Now I am almost at 2 months post op and I have been cleared for light cardio (breast stroke swimming, elliptical, & stationary bike) so I am looking to join a gym with a great pool here in LA. I am using less pain meds, have gone back on my mutli-vitamin (for my vitamin D deficiency), and Joe and I are starting to get things together for our October Wedding Part 2 shindig. Life is starting to move forward and I am alive and well. I was fully fucking scared. But we did it. And those who are my true friends rose to the occasion, those who aren't didn't and I am sad about that but also glad to slough them out of my life. I need nothing but those who can handle the shit with me. This proved it. I was scared but I did it. Joe was scared but he did it with me. So did my family and my friends. I cannot wait to see how amazing life can be with less pain. Chronic pain is hell. And Degenerative Disc Disease will always plague me and so will my acute arthritis.
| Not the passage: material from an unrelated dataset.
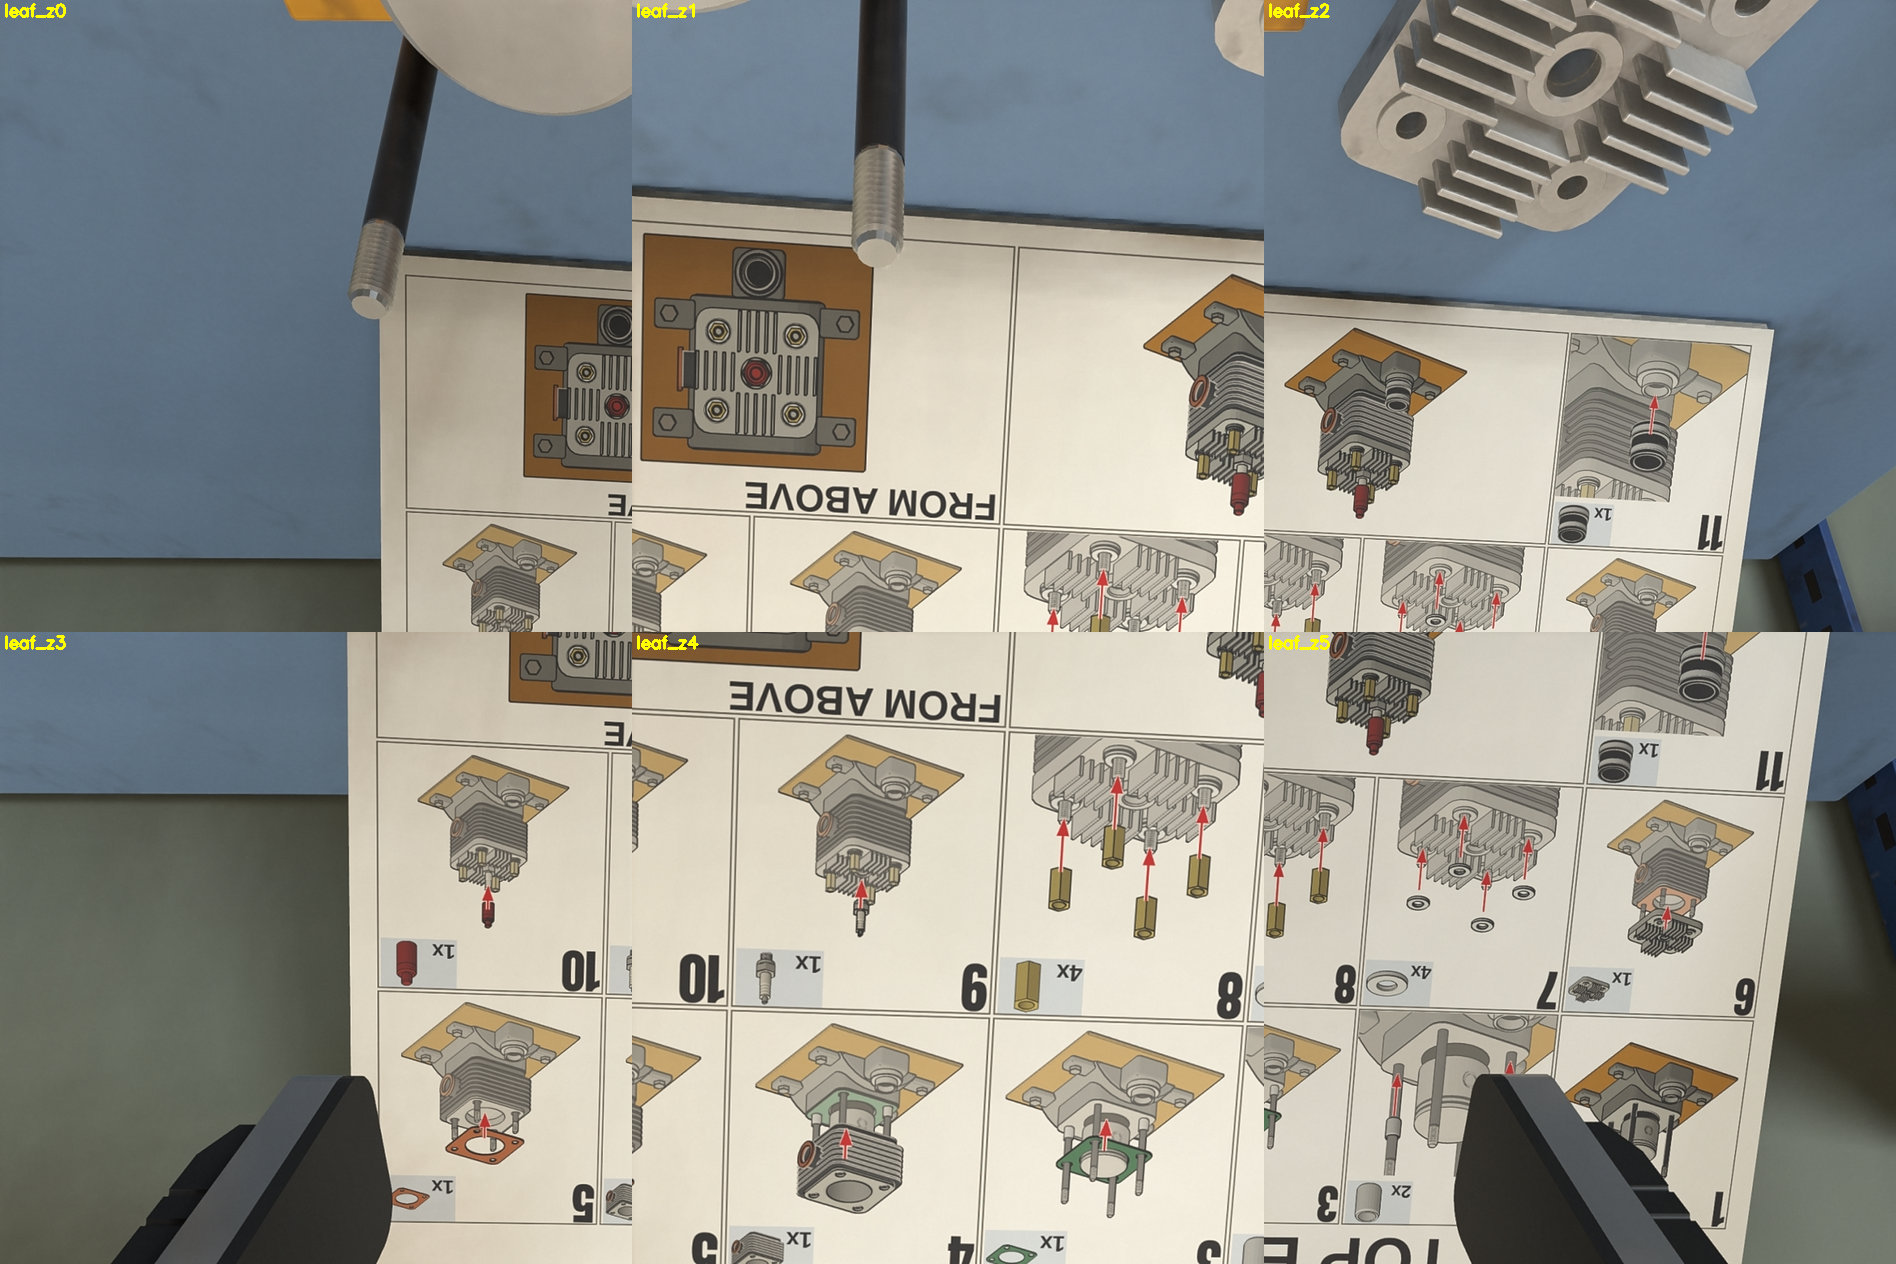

But this part of the story is over and hopefully the thoracic and cervical parts of the story don't start for awhile because I am ready to get out there and kick some ass.
Joe and I may be going to France soon for a math conference. He is actually away right now on one in Oregon, it is my first weekend alone post surgery and I am feeling pretty good. I miss him but it feels nice to take care of myself again. I am in full wedding party mode. I made 3 wedding picture albums (professional, candids, and bachelorette party). I have a premiere coming up for the web series I helped on. I am planning on having an amazing honeymoon to Ireland and beyond. Joe and I are talking about loads of adventures coming up here and how we're so ready for them. And I feel so lucky to have this fighter in me that keeps going. Even through the almost decade of shit I have made it. And I will keep mucking through the medical debt and bullshit to get to the awesome. It has already started and I cannot wait to have more of it. I am so grateful to my surgeon, my nurses, the whole staff at Olympia Medical Center, my husband, my family, my friends, my community at Second City Hollywood. And damn it, I am thankful to my back, which has really showed me how thankful I am to be a fighter. Fuck you and thank you stupid failing spine. You're an asshole but you're my asshole.